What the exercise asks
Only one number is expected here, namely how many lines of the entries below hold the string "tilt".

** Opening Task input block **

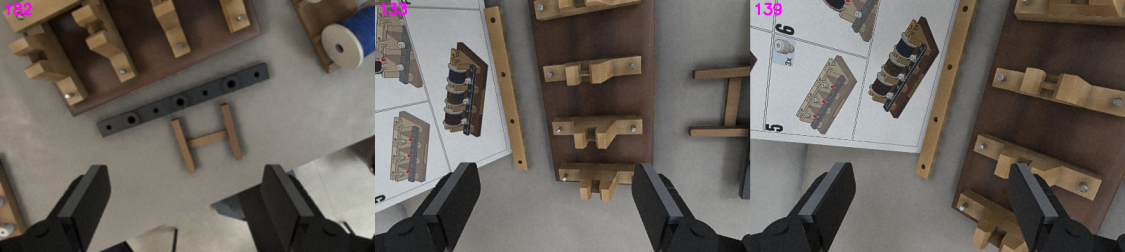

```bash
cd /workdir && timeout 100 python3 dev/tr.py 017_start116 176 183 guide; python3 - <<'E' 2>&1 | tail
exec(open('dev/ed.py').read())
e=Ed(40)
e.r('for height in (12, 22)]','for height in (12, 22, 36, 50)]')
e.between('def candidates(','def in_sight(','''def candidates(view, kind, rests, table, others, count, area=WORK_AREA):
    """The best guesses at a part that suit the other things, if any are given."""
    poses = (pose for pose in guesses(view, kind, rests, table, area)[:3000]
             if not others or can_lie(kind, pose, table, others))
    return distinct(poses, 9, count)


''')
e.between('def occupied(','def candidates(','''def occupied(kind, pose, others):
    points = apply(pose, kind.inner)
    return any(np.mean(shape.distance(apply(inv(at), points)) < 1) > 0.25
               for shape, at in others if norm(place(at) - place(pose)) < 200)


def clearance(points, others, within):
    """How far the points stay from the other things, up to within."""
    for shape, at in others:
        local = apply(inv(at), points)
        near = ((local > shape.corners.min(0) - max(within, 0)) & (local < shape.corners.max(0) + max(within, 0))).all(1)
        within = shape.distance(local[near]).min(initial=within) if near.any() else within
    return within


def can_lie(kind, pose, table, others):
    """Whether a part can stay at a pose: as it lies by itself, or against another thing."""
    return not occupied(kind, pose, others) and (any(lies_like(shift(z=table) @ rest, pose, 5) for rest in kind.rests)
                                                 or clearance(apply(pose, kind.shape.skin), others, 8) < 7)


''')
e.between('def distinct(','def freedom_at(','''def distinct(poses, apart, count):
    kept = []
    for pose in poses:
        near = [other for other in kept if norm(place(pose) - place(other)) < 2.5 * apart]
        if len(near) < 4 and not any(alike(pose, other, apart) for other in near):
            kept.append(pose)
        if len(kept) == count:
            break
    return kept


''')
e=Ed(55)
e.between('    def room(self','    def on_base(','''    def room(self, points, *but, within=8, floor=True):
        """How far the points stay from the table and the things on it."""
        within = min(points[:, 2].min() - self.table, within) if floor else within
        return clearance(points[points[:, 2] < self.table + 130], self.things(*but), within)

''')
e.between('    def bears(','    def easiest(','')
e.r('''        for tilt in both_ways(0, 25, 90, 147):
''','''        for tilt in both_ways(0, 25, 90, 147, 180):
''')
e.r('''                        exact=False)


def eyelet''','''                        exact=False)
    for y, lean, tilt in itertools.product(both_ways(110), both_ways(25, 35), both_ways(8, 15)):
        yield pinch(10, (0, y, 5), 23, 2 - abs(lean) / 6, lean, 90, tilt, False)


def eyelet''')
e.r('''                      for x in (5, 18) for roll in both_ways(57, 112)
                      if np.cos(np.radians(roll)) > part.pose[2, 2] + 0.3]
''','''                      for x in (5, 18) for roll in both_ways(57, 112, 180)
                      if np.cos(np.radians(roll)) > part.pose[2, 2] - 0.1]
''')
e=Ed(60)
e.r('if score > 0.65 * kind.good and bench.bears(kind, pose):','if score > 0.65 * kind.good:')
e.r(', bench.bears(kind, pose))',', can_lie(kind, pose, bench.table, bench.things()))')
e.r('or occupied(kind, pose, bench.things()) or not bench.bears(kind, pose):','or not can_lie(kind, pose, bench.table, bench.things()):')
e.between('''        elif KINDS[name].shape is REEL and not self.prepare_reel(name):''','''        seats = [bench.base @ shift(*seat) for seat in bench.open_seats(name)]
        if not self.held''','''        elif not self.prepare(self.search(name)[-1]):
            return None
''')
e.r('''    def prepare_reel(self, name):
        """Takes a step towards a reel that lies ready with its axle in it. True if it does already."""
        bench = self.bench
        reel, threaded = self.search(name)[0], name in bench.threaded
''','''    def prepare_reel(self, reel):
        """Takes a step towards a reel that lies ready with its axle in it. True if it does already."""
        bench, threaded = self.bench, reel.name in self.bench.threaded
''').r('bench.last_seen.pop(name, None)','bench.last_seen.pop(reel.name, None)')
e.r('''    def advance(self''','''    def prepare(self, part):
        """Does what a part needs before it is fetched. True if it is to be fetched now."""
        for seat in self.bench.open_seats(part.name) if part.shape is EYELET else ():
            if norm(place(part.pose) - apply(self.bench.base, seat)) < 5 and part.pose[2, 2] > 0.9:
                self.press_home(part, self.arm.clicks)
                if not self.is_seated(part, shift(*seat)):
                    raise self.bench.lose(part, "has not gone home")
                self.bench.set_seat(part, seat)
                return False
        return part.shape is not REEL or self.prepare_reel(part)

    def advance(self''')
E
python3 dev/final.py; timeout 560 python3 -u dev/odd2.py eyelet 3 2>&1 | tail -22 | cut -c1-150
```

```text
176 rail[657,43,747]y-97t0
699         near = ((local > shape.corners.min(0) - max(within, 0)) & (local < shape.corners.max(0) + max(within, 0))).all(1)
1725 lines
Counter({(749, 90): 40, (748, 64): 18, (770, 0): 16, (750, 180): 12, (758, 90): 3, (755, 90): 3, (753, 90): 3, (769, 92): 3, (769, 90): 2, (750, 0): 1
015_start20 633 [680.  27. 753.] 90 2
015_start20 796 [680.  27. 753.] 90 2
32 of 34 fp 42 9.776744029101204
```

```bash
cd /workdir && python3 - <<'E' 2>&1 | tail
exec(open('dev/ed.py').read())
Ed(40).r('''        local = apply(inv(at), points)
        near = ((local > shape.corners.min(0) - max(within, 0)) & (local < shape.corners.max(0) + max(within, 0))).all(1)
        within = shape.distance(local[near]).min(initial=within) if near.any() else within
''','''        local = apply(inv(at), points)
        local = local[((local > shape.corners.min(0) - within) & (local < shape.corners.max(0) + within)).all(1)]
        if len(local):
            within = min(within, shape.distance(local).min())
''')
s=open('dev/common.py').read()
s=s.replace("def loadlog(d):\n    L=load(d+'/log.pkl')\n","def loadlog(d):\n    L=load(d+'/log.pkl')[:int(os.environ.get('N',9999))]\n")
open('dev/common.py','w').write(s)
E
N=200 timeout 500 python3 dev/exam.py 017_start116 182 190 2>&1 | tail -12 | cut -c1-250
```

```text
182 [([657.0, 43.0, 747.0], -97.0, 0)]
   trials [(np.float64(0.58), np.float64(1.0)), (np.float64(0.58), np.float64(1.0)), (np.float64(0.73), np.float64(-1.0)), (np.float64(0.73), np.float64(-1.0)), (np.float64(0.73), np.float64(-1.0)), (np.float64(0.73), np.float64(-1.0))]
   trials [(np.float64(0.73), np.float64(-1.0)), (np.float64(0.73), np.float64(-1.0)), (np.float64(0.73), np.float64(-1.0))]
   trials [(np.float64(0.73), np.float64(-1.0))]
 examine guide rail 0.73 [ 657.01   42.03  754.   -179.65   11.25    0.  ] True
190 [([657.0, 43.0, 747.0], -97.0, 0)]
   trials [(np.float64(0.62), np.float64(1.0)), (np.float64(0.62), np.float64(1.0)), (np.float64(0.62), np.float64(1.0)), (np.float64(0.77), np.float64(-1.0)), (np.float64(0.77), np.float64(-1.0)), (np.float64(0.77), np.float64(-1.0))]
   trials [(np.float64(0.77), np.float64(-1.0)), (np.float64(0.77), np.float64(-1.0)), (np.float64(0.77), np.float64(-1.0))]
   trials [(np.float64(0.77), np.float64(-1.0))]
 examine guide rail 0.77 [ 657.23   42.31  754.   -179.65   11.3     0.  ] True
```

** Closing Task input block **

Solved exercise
4